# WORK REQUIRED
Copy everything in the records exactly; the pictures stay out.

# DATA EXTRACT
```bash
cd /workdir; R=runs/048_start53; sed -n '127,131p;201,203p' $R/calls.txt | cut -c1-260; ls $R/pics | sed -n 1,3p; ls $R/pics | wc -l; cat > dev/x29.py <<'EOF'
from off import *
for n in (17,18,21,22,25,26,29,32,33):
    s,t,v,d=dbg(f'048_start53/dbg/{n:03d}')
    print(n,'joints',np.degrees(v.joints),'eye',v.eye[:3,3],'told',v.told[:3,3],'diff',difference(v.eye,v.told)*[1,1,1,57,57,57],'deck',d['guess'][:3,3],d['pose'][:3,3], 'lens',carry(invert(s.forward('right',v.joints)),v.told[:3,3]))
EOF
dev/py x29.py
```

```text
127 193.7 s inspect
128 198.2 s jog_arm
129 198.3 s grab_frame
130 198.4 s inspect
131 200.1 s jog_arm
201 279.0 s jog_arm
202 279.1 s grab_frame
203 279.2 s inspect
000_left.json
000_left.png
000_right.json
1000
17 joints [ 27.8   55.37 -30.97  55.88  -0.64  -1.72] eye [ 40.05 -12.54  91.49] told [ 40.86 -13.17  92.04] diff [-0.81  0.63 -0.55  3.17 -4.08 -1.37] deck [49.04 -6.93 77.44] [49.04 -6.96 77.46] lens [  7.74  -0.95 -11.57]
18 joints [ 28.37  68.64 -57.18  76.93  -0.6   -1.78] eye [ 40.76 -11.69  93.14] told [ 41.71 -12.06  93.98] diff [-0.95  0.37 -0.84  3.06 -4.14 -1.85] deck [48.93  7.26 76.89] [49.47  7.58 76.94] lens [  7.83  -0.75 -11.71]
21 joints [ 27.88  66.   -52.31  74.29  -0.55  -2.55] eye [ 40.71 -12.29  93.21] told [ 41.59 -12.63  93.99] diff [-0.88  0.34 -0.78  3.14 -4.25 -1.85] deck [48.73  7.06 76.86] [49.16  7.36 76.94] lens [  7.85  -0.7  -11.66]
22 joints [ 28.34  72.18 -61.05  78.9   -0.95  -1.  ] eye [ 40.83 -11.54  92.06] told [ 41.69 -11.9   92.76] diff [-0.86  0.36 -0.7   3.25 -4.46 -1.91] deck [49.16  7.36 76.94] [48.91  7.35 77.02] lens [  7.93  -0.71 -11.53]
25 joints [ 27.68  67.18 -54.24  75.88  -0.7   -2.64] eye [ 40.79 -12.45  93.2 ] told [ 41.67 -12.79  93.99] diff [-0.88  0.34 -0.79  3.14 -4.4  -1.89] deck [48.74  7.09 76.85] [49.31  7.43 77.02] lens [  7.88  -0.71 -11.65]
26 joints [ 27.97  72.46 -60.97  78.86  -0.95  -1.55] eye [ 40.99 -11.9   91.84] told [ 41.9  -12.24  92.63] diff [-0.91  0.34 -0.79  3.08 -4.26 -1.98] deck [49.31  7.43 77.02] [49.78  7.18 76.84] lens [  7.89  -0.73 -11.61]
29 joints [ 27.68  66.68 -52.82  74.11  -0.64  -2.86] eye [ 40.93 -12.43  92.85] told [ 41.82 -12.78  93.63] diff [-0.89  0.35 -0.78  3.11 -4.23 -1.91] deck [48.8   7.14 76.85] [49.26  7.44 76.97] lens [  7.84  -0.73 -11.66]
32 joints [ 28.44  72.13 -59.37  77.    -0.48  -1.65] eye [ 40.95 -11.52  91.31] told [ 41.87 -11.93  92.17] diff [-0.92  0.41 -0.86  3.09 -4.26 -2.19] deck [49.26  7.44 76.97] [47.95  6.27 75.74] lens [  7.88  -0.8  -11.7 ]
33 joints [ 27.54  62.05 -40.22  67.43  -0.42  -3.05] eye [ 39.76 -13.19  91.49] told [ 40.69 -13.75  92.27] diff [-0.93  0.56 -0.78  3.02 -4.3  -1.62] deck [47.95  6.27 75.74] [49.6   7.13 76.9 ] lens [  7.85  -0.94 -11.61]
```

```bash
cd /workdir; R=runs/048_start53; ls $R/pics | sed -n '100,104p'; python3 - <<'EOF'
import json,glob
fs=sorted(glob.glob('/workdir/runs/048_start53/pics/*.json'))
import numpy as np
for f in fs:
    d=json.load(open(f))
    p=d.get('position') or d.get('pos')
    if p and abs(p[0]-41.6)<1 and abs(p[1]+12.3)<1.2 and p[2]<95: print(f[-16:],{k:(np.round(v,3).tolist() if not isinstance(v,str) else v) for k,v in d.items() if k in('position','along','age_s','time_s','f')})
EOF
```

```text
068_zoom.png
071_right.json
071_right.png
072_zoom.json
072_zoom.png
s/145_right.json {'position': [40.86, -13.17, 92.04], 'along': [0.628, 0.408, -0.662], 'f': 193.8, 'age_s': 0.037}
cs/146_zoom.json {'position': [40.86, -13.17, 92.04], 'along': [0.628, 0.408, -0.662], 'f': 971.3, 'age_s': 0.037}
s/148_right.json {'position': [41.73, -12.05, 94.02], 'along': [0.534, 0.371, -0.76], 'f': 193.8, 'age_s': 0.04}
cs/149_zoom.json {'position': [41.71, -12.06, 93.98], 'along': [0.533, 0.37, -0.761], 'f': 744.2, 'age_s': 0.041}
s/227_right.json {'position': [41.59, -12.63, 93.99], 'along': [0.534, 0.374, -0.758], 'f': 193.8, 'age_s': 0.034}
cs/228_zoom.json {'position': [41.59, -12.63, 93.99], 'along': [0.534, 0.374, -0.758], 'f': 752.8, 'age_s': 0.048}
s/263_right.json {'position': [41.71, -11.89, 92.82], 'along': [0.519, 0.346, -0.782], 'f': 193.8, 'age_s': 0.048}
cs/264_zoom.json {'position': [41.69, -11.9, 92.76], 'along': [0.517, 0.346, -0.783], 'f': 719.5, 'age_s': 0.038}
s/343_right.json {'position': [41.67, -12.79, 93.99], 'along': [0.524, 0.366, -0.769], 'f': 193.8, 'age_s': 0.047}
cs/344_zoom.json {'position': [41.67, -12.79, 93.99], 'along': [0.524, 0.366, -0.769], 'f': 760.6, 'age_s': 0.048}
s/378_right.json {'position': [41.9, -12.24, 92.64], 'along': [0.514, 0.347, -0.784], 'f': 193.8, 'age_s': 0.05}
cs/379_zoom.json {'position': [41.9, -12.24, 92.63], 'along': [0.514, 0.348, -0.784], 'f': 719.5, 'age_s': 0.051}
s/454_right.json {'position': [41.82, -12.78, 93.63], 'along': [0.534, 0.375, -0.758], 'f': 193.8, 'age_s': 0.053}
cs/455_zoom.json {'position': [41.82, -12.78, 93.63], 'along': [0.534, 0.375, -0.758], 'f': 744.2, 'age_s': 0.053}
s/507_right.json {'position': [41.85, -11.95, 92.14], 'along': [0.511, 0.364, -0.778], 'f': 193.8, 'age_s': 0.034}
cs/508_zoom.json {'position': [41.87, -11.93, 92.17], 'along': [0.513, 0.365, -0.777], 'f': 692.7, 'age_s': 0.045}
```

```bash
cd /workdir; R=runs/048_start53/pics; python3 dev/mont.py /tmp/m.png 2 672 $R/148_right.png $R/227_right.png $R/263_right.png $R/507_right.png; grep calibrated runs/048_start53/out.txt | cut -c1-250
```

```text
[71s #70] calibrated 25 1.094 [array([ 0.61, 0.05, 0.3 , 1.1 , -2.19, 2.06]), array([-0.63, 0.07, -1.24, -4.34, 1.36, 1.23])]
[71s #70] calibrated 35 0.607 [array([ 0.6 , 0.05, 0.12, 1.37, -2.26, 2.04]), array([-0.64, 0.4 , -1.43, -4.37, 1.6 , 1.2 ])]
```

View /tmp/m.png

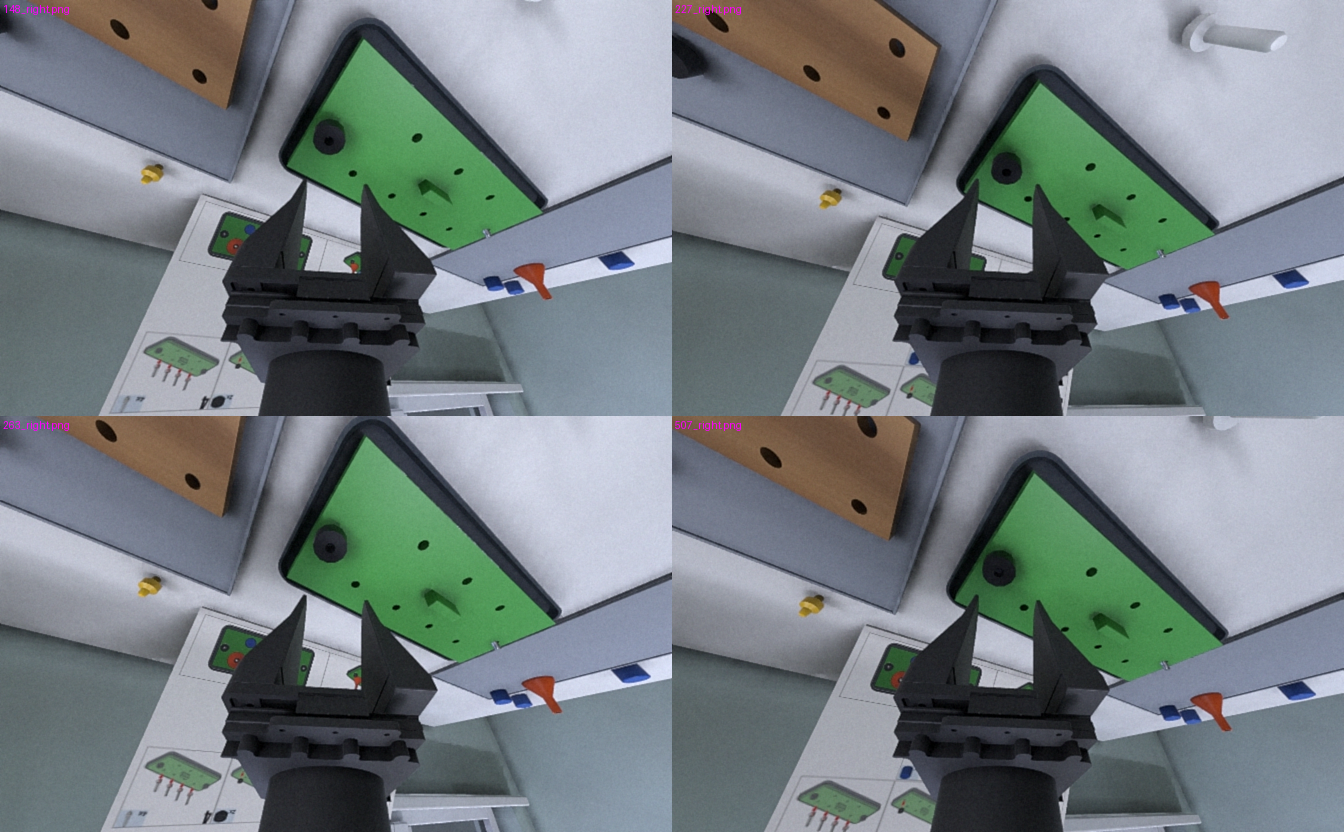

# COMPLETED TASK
```bash
cd /workdir; R=runs/048_start53; sed -n '127,131p;201,203p' $R/calls.txt | cut -c1-260; ls $R/pics | sed -n 1,3p; ls $R/pics | wc -l; cat > dev/x29.py <<'EOF'
from off import *
for n in (17,18,21,22,25,26,29,32,33):
    s,t,v,d=dbg(f'048_start53/dbg/{n:03d}')
    print(n,'joints',np.degrees(v.joints),'eye',v.eye[:3,3],'told',v.told[:3,3],'diff',difference(v.eye,v.told)*[1,1,1,57,57,57],'deck',d['guess'][:3,3],d['pose'][:3,3], 'lens',carry(invert(s.forward('right',v.joints)),v.told[:3,3]))
EOF
dev/py x29.py
```

```text
127 193.7 s inspect
128 198.2 s jog_arm
129 198.3 s grab_frame
130 198.4 s inspect
131 200.1 s jog_arm
201 279.0 s jog_arm
202 279.1 s grab_frame
203 279.2 s inspect
000_left.json
000_left.png
000_right.json
1000
17 joints [ 27.8   55.37 -30.97  55.88  -0.64  -1.72] eye [ 40.05 -12.54  91.49] told [ 40.86 -13.17  92.04] diff [-0.81  0.63 -0.55  3.17 -4.08 -1.37] deck [49.04 -6.93 77.44] [49.04 -6.96 77.46] lens [  7.74  -0.95 -11.57]
18 joints [ 28.37  68.64 -57.18  76.93  -0.6   -1.78] eye [ 40.76 -11.69  93.14] told [ 41.71 -12.06  93.98] diff [-0.95  0.37 -0.84  3.06 -4.14 -1.85] deck [48.93  7.26 76.89] [49.47  7.58 76.94] lens [  7.83  -0.75 -11.71]
21 joints [ 27.88  66.   -52.31  74.29  -0.55  -2.55] eye [ 40.71 -12.29  93.21] told [ 41.59 -12.63  93.99] diff [-0.88  0.34 -0.78  3.14 -4.25 -1.85] deck [48.73  7.06 76.86] [49.16  7.36 76.94] lens [  7.85  -0.7  -11.66]
22 joints [ 28.34  72.18 -61.05  78.9   -0.95  -1.  ] eye [ 40.83 -11.54  92.06] told [ 41.69 -11.9   92.76] diff [-0.86  0.36 -0.7   3.25 -4.46 -1.91] deck [49.16  7.36 76.94] [48.91  7.35 77.02] lens [  7.93  -0.71 -11.53]
25 joints [ 27.68  67.18 -54.24  75.88  -0.7   -2.64] eye [ 40.79 -12.45  93.2 ] told [ 41.67 -12.79  93.99] diff [-0.88  0.34 -0.79  3.14 -4.4  -1.89] deck [48.74  7.09 76.85] [49.31  7.43 77.02] lens [  7.88  -0.71 -11.65]
26 joints [ 27.97  72.46 -60.97  78.86  -0.95  -1.55] eye [ 40.99 -11.9   91.84] told [ 41.9  -12.24  92.63] diff [-0.91  0.34 -0.79  3.08 -4.26 -1.98] deck [49.31  7.43 77.02] [49.78  7.18 76.84] lens [  7.89  -0.73 -11.61]
29 joints [ 27.68  66.68 -52.82  74.11  -0.64  -2.86] eye [ 40.93 -12.43  92.85] told [ 41.82 -12.78  93.63] diff [-0.89  0.35 -0.78  3.11 -4.23 -1.91] deck [48.8   7.14 76.85] [49.26  7.44 76.97] lens [  7.84  -0.73 -11.66]
32 joints [ 28.44  72.13 -59.37  77.    -0.48  -1.65] eye [ 40.95 -11.52  91.31] told [ 41.87 -11.93  92.17] diff [-0.92  0.41 -0.86  3.09 -4.26 -2.19] deck [49.26  7.44 76.97] [47.95  6.27 75.74] lens [  7.88  -0.8  -11.7 ]
33 joints [ 27.54  62.05 -40.22  67.43  -0.42  -3.05] eye [ 39.76 -13.19  91.49] told [ 40.69 -13.75  92.27] diff [-0.93  0.56 -0.78  3.02 -4.3  -1.62] deck [47.95  6.27 75.74] [49.6   7.13 76.9 ] lens [  7.85  -0.94 -11.61]
```

```bash
cd /workdir; R=runs/048_start53; ls $R/pics | sed -n '100,104p'; python3 - <<'EOF'
import json,glob
fs=sorted(glob.glob('/workdir/runs/048_start53/pics/*.json'))
import numpy as np
for f in fs:
    d=json.load(open(f))
    p=d.get('position') or d.get('pos')
    if p and abs(p[0]-41.6)<1 and abs(p[1]+12.3)<1.2 and p[2]<95: print(f[-16:],{k:(np.round(v,3).tolist() if not isinstance(v,str) else v) for k,v in d.items() if k in('position','along','age_s','time_s','f')})
EOF
```

```text
068_zoom.png
071_right.json
071_right.png
072_zoom.json
072_zoom.png
s/145_right.json {'position': [40.86, -13.17, 92.04], 'along': [0.628, 0.408, -0.662], 'f': 193.8, 'age_s': 0.037}
cs/146_zoom.json {'position': [40.86, -13.17, 92.04], 'along': [0.628, 0.408, -0.662], 'f': 971.3, 'age_s': 0.037}
s/148_right.json {'position': [41.73, -12.05, 94.02], 'along': [0.534, 0.371, -0.76], 'f': 193.8, 'age_s': 0.04}
cs/149_zoom.json {'position': [41.71, -12.06, 93.98], 'along': [0.533, 0.37, -0.761], 'f': 744.2, 'age_s': 0.041}
s/227_right.json {'position': [41.59, -12.63, 93.99], 'along': [0.534, 0.374, -0.758], 'f': 193.8, 'age_s': 0.034}
cs/228_zoom.json {'position': [41.59, -12.63, 93.99], 'along': [0.534, 0.374, -0.758], 'f': 752.8, 'age_s': 0.048}
s/263_right.json {'position': [41.71, -11.89, 92.82], 'along': [0.519, 0.346, -0.782], 'f': 193.8, 'age_s': 0.048}
cs/264_zoom.json {'position': [41.69, -11.9, 92.76], 'along': [0.517, 0.346, -0.783], 'f': 719.5, 'age_s': 0.038}
s/343_right.json {'position': [41.67, -12.79, 93.99], 'along': [0.524, 0.366, -0.769], 'f': 193.8, 'age_s': 0.047}
cs/344_zoom.json {'position': [41.67, -12.79, 93.99], 'along': [0.524, 0.366, -0.769], 'f': 760.6, 'age_s': 0.048}
s/378_right.json {'position': [41.9, -12.24, 92.64], 'along': [0.514, 0.347, -0.784], 'f': 193.8, 'age_s': 0.05}
cs/379_zoom.json {'position': [41.9, -12.24, 92.63], 'along': [0.514, 0.348, -0.784], 'f': 719.5, 'age_s': 0.051}
s/454_right.json {'position': [41.82, -12.78, 93.63], 'along': [0.534, 0.375, -0.758], 'f': 193.8, 'age_s': 0.053}
cs/455_zoom.json {'position': [41.82, -12.78, 93.63], 'along': [0.534, 0.375, -0.758], 'f': 744.2, 'age_s': 0.053}
s/507_right.json {'position': [41.85, -11.95, 92.14], 'along': [0.511, 0.364, -0.778], 'f': 193.8, 'age_s': 0.034}
cs/508_zoom.json {'position': [41.87, -11.93, 92.17], 'along': [0.513, 0.365, -0.777], 'f': 692.7, 'age_s': 0.045}
```

```bash
cd /workdir; R=runs/048_start53/pics; python3 dev/mont.py /tmp/m.png 2 672 $R/148_right.png $R/227_right.png $R/263_right.png $R/507_right.png; grep calibrated runs/048_start53/out.txt | cut -c1-250
```

```text
[71s #70] calibrated 25 1.094 [array([ 0.61, 0.05, 0.3 , 1.1 , -2.19, 2.06]), array([-0.63, 0.07, -1.24, -4.34, 1.36, 1.23])]
[71s #70] calibrated 35 0.607 [array([ 0.6 , 0.05, 0.12, 1.37, -2.26, 2.04]), array([-0.64, 0.4 , -1.43, -4.37, 1.6 , 1.2 ])]
```

View /tmp/m.png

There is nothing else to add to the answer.